Clinical Insights for Treating RAI-Refractory DTC

Opinion
Video

Lori J. Wirth, MD, offers advice to oncologists using lenvatinib when treating patients with differentiated thyroid cancer.

Lori J. Wirth, MD, associate professor of medicine at Harvard Medical School and medical director of the Center for Head and Neck Cancers at Massachusetts General Hospital, offers advice to oncologists using lenvatinib (Lenvima) when treating patients with differentiated thyroid cancer.

Transcription:

0:09 | One piece of advice that I would have for oncologists seeing patients with differentiated thyroid cancer is that this is an uncommon disease. In general, we do not see a lot of patients with differentiated thyroid cancer in our oncology clinics. When patients do not have a large burden of disease and when they are asymptomatic, there is time to learn a little bit more about the disease, and also the particular patient's version of the disease because some differentiated thyroid cancers progressed very slowly over time, others progress more rapidly over time, and getting a handle for exactly what the rate of progression is before initiating therapy can be very helpful to understand.

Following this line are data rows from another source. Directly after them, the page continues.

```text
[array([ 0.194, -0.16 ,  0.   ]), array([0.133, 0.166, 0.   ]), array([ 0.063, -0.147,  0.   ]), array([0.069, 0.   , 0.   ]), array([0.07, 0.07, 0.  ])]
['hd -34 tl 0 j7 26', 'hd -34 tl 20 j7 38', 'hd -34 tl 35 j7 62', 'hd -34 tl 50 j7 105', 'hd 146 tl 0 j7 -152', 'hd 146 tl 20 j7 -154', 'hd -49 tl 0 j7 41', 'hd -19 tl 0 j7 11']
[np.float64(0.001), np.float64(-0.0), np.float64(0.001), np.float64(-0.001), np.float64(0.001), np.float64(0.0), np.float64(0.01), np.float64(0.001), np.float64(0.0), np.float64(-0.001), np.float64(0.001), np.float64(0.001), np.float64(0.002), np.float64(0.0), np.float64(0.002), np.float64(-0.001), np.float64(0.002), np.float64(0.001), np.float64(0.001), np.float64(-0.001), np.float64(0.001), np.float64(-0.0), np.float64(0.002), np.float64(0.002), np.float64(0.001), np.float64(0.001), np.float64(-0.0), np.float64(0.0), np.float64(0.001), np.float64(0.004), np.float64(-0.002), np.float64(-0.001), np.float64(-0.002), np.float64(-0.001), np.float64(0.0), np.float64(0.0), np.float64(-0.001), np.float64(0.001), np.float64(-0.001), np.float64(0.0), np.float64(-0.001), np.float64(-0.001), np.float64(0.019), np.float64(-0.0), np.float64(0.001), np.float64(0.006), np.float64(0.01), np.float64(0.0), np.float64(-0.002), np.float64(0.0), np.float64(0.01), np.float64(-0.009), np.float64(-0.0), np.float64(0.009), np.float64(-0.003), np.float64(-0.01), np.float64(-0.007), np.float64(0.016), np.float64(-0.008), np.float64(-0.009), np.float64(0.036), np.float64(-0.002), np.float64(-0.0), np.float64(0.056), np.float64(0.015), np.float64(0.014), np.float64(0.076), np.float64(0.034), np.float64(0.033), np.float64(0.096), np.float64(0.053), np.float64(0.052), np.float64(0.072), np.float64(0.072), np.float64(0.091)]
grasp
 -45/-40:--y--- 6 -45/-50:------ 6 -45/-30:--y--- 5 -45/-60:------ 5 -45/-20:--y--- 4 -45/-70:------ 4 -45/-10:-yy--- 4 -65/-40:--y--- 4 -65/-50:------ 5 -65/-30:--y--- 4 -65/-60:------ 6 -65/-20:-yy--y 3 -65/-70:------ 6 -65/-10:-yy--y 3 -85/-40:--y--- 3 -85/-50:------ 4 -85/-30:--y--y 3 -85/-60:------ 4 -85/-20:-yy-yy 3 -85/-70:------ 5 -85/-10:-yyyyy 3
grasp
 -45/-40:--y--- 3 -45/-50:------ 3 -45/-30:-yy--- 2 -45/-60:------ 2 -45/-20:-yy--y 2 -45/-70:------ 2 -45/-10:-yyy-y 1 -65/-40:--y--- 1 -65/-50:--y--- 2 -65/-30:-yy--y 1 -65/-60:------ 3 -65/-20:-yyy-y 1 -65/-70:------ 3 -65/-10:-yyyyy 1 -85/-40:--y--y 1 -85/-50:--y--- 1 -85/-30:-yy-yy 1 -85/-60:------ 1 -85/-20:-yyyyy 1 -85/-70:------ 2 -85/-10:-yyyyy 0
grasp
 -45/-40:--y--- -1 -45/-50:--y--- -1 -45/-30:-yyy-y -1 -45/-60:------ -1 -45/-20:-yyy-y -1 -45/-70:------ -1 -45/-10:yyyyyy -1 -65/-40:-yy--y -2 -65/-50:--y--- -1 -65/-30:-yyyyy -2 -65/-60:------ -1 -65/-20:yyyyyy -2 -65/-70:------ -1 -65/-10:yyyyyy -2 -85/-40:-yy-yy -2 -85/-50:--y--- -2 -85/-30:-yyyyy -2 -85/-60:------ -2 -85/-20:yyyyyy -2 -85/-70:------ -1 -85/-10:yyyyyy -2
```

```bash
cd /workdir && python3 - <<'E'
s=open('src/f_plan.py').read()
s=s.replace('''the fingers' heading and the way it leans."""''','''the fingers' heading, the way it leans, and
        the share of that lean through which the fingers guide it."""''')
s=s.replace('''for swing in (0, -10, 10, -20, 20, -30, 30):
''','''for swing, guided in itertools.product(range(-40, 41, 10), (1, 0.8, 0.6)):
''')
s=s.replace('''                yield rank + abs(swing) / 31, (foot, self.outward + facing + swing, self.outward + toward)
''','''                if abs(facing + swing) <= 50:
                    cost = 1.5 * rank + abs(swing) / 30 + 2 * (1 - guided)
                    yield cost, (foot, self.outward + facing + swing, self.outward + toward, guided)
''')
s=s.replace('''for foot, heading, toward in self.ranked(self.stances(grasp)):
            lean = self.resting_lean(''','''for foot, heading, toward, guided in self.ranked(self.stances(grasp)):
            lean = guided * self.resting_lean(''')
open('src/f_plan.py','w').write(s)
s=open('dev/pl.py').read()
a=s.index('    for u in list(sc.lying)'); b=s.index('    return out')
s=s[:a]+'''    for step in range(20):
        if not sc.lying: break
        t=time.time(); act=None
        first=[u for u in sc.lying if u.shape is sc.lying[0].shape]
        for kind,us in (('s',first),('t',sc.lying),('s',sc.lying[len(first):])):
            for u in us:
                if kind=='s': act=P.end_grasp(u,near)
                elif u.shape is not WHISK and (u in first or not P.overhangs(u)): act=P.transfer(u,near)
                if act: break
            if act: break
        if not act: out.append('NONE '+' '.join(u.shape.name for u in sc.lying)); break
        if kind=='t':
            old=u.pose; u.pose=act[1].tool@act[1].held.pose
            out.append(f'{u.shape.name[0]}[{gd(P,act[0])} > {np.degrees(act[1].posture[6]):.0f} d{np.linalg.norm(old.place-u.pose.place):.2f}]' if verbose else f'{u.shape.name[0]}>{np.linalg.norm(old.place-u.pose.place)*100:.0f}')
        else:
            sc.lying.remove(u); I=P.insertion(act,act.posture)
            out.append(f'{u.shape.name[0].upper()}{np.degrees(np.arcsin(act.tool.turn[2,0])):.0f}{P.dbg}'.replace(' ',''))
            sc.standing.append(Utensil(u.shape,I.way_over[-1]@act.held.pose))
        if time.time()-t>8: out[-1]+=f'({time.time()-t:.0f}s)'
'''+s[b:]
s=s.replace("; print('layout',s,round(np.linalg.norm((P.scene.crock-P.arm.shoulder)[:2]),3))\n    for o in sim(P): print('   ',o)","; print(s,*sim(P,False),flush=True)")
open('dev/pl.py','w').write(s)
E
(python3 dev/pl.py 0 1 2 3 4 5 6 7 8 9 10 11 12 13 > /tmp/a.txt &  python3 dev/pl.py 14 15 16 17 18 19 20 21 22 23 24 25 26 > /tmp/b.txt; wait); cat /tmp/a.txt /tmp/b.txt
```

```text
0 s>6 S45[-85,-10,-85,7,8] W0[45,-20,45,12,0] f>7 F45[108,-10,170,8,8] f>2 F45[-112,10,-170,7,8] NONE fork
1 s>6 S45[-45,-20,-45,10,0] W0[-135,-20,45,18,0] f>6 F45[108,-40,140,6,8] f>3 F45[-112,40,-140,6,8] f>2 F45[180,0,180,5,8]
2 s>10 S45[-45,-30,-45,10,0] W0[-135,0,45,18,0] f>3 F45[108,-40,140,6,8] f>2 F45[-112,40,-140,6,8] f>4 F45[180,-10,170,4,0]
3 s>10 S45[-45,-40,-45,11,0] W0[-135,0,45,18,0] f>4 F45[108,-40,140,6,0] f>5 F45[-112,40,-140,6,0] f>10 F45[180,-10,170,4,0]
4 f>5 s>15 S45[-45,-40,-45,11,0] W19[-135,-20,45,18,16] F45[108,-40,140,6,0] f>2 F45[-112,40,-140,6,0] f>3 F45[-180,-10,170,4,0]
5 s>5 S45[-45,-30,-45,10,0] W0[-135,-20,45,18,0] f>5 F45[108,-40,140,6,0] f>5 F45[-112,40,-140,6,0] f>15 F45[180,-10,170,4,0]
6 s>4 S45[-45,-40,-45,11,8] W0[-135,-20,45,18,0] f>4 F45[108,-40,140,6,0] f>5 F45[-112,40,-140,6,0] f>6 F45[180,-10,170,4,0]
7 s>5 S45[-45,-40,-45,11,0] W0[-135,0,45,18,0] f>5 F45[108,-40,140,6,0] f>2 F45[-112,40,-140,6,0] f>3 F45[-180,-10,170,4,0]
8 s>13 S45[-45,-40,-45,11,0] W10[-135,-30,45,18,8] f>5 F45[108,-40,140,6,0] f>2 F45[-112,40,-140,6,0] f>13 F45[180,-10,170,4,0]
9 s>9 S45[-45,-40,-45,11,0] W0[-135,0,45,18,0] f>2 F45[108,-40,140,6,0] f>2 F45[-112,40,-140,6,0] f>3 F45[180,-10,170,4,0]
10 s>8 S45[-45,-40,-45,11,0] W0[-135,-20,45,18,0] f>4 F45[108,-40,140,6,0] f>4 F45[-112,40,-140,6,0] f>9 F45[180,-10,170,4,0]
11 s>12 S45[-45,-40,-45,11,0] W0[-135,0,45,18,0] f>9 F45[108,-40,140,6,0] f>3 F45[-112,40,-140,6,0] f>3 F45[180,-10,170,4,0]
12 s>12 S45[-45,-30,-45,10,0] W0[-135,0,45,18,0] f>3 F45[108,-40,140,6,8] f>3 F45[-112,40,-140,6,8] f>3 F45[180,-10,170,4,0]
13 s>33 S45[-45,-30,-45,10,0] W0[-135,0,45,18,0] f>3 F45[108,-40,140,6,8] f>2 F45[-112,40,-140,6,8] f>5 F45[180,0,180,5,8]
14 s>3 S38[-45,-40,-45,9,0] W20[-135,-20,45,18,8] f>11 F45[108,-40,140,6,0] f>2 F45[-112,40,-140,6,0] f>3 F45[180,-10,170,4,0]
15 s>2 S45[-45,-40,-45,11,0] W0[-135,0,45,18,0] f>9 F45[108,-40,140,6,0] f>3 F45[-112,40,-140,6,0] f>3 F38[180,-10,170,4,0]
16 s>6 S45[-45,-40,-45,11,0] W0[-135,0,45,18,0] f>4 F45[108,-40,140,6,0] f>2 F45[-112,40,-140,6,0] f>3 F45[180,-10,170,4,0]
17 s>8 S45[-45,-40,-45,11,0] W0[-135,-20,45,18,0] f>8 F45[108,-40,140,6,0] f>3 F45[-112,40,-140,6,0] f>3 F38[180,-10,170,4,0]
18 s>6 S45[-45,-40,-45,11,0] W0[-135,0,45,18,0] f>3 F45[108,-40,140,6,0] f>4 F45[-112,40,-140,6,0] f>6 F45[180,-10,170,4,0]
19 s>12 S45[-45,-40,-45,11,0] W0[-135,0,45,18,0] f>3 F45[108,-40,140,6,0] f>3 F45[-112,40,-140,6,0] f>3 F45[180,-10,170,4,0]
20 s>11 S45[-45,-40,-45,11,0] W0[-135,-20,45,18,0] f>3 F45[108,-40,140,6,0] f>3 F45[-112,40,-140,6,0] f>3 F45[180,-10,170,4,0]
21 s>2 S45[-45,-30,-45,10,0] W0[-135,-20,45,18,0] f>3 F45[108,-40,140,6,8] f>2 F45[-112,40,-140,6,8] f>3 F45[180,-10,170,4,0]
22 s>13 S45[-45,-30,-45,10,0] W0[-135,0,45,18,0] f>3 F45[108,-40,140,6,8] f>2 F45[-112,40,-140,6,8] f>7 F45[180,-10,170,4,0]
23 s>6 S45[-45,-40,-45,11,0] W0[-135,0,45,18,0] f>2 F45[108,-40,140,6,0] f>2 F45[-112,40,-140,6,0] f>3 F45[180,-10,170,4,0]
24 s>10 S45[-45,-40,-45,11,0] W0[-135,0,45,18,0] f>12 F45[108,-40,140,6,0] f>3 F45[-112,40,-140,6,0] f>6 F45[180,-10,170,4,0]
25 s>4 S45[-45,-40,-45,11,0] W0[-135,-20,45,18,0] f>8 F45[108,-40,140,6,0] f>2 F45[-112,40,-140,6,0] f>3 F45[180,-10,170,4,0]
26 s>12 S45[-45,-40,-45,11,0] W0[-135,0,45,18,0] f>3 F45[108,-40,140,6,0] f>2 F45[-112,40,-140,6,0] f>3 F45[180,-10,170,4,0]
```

1:11 | Another thing that I would say is that it is important to confirm that patients have iodine-refractory disease. There are patients who have metastatic thyroid cancer who might actually benefit from and respond to radioactive iodine, and we want to make sure that radioactive iodine is offered to patients who might have some benefit from that therapy. Our endocrinology colleagues who tend to follow these patients and refer them to us in medical oncology are always happy to discuss their patients and help the medical oncologist who may not know the patient quite as well understand a little bit better what that particular patient's version of thyroid cancer might be.

1:59 | The other thing that I would say in terms of a tip is that it is important to make sure that patients are in good shape prior to initiating lenvatinib. Patients do need to have good blood pressure control before initiating lenvatinib. The hypertension can be seen early in the course of starting therapy. Patients need to be monitoring their blood pressure, need to know when to call for hypertension, blood pressure management needs to be initiated right away. You don't want to wait a couple of weeks after seeing hypertension before starting drug therapy for hypertension in patients.

2:45 | We actually analyzed the pharmacodynamics of treatment-emergent hypertension in patients on the SELECT trial [NCT01321554], and did see that there was a progression-free survival benefit, but also an overall survival benefit in the patients who developed treatment-emergent hypertension on lenvatinib in SELECT. One thing that you do not want to do is stop lenvatinib as soon as patients develop hypertension. You want to optimally manage the hypertension and keep them on lenvatinib because that predicts a strong benefit from the therapy in those patients. The other thing is that I think can be helpful is to make sure that you are taking advantage of your dietitian colleagues to help patients manage the diarrhea and anorexia and mild nausea that can be seen because it can be difficult for patients to maintain a healthy nutritional balance and maintain their weight while on lenvatinib and dealing with that tricky combination of diarrhea, anorexia, and a little bit of nausea.